On 2004-07-21 11:10:33 +0100 Florian Weimer <[EMAIL PROTECTED]> wrote:
* Andrew Suffield:
I call bullshit. Who said it was designed to be applied to computer
programs?
The license itself mentions "program" several times, the FSF writes on
Actually, it usually mentions "Program" many times, which is defined
in clause 0 to include other things:
0. This License applies to any program or other work which contains a
notice placed by the copyright holder saying it may be distributed
under the terms of this General Public License. The "Program", below,
refers to any such program or work, [...]

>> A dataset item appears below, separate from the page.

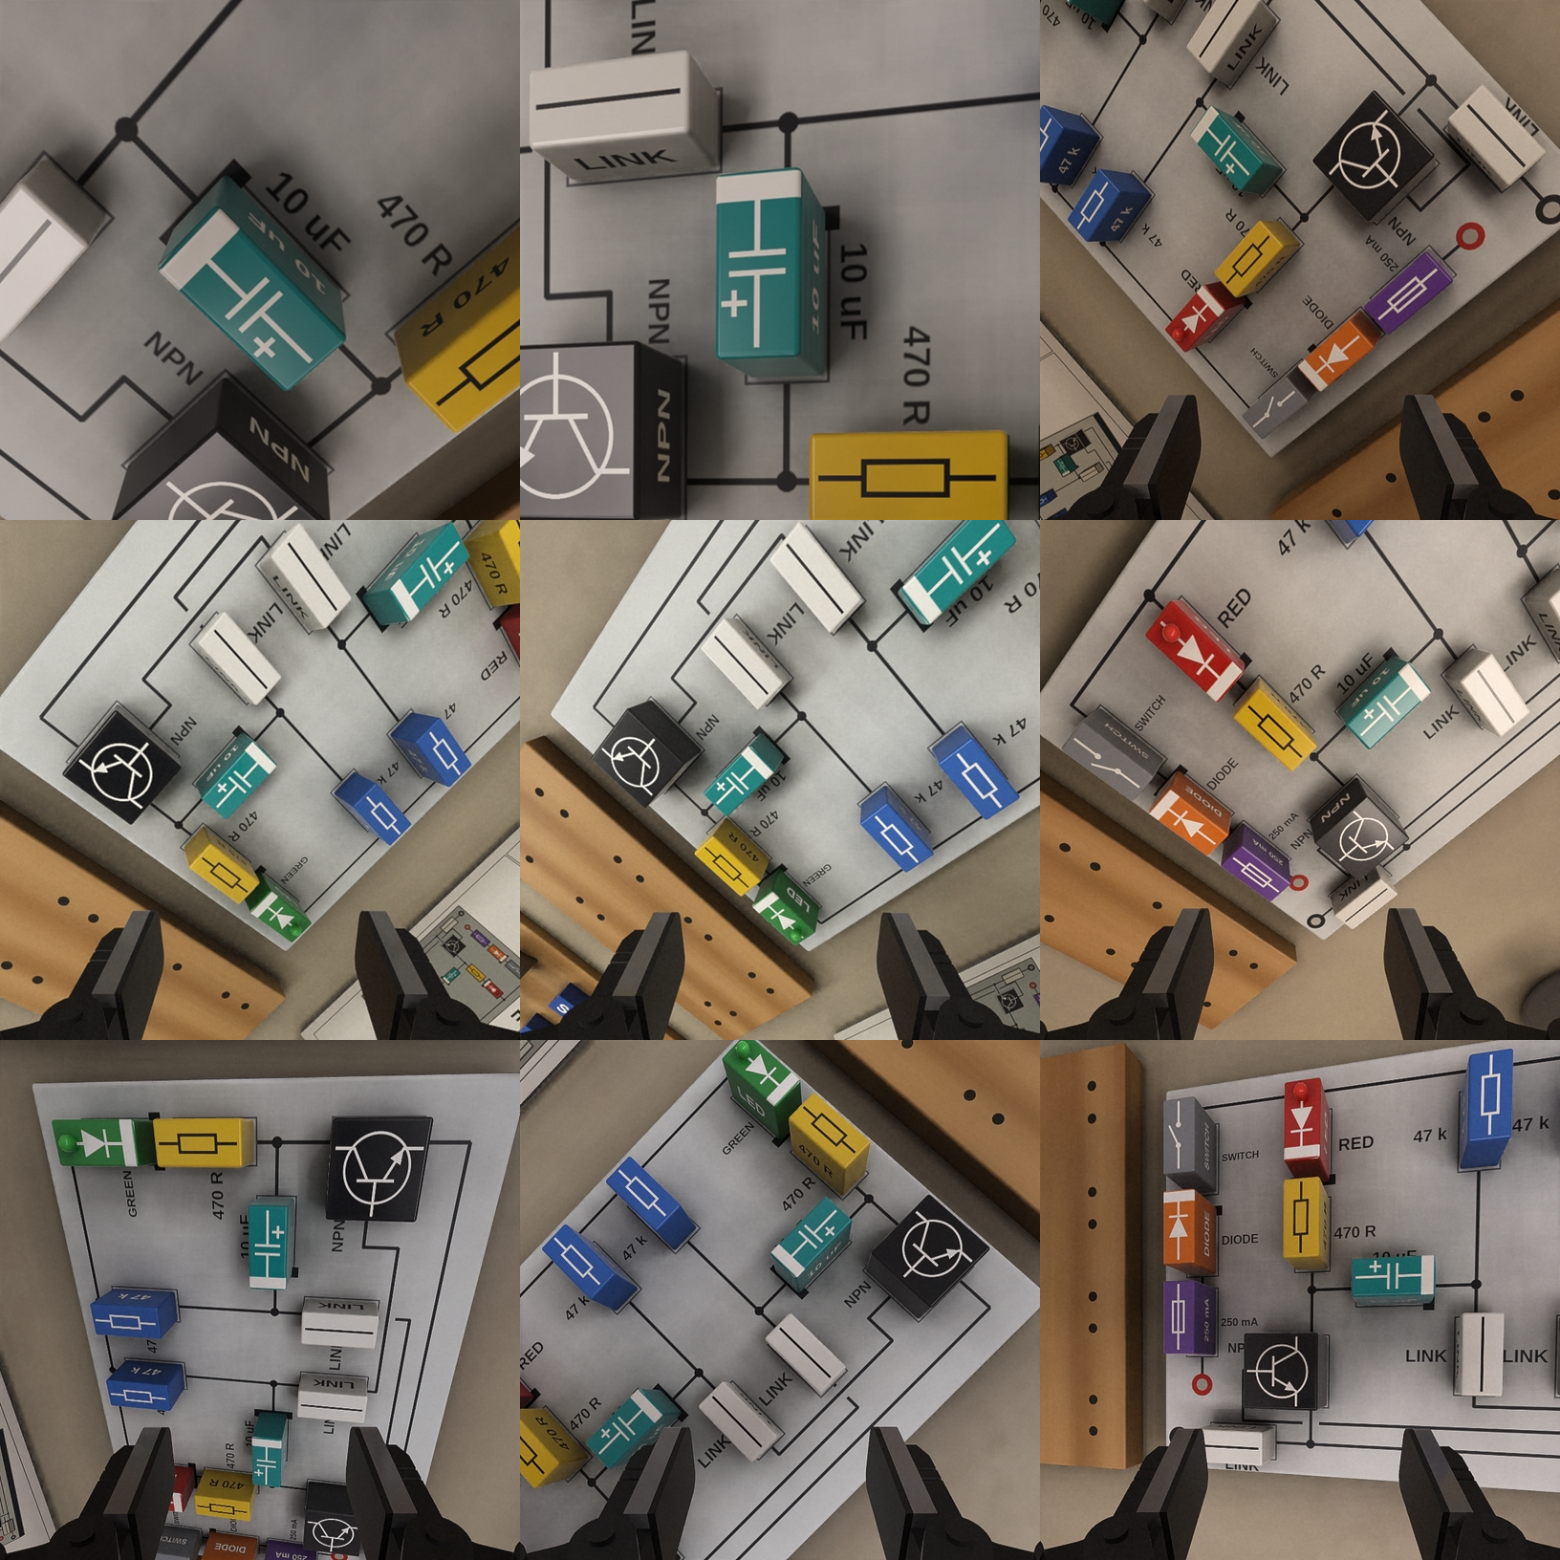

- from Free Software Foundation's "GNU General Public License" Version
2, June 1991, seen at http://www.gnu.org/licenses/gpl.html
its web pages that the GPL was "originally designed for software" (the
FSF software, like almost anybody outside Debian, uses "software" in a
narrow sense that doesn't include documentation), and I'm sure you can
find statements from RMS or Eben Moglen that say similar things.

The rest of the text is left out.